Une enquête franco-espagnole le révèle

0
226

Le lien entre les filières de trafic de drogue et les réseaux terroristes vient d’être confirmé avec les dernières conclusions de l’enquête franco-espagnole menée au lendemain des attaques de mars 2004 à Madrid. Les Renseignements généraux (RG) français et le Centro National de Iteligencia espagnol, qui avaient découvert à cette époque que les kamikazes avaient obtenu des explosifs contre d’importantes quantités de haschisch, ont conclu, après plus de deux ans d’enquête, que le trafic de drogue, notamment le cannabis en provenance du Maroc, est la source de financement des activités terroristes.

Le journal britannique The Observer, qui a rapporté l’information, a précisé, dans son édition d’hier, que l’Espagne est devenue le point de transit le plus important de drogues provenant du Maroc à destination du continent européen. Le financement des activités terroristes ne se limite plus au trafic de haschisch, affirme le journal selon lequel il existe des preuves montrant que les réseaux latino-américains utilisent désormais les côtes occidentales de l’Afrique pour convoyer de la cocaïne vers l’Europe.

Ces réseaux, poursuit The Observer, préfèrent utiliser les côtes les plus proches de l’Europe, en l’occurrence celles du Maroc. Selon de récents rapports, les réseaux colombiens, confrontés à un contrôle américain de plus en plus strict, auraient établi des contacts avec les réseaux marocains, expérimentés. Les mêmes rapports mettent en garde contre la convergence des intérêts des réseaux de trafic de drogues avec ceux des réseaux de trafic d’armes et des réseaux terroristes, qui pourrait représenter un danger réel pour la sécurité de la région. El Periodico, quotidien espagnol, a également rapporté, dans son édition de la semaine dernière, qu’«Al Qaïda au Maghreb s’est lancée dans le trafic de drogue et de cocaïne» pour se financer.

Selon le journal catalan, des sources proches des forces de sécurité expliquent qu’elles ont constaté que «les éléments du Groupe salafiste pour la prédication et le combat [GSPC] achetaient en Espagne des paquets de cocaïne et des comprimés psychotropes pour les revendre en Algérie où les prix sont 10 fois plus élevés que dans l’Union européenne, en raison de leur rareté». Ces psychotropes inondent «le marché marocain» et sont facilement acheminés par des filières vers la frontière algéro-marocaine.

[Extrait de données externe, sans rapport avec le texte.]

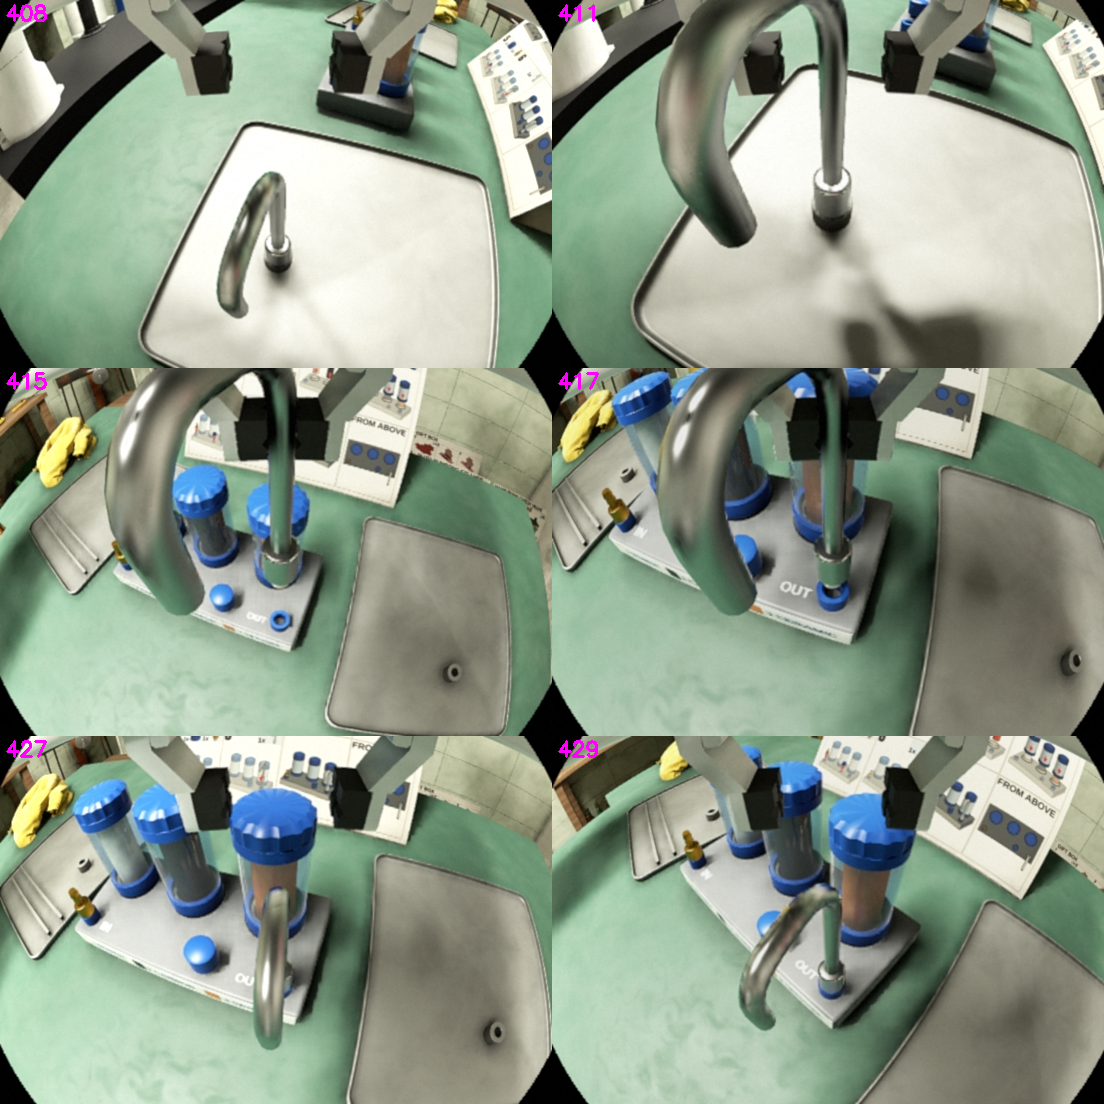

Toujours selon le journal espagnol, chaque groupe terroriste dans les pays du Maghreb ou de l’Europe, regroupés tous sous la houlette d’Al Qaïda, a ses propres méthodes de recherche de sources financières. Des investigations menées conjointement par les polices espagnole, suisse, italienne et française ont permis la mise à nu des méthodes de financement des groupes terroristes dans ces pays. Pour l’Espagne, ce sont les vols, la mendicité et le trafic de stupéfiants. Les hold-up en Suisse et la fraude fiscale en Italie. Les Marocains, outre le trafic de haschich, se seraient spécialisés dans le vol et le recel de tous types de matériel informatique ou de nouvelles technologies comme le GPS, les téléphones mobiles de dernière génération et les agendas portables.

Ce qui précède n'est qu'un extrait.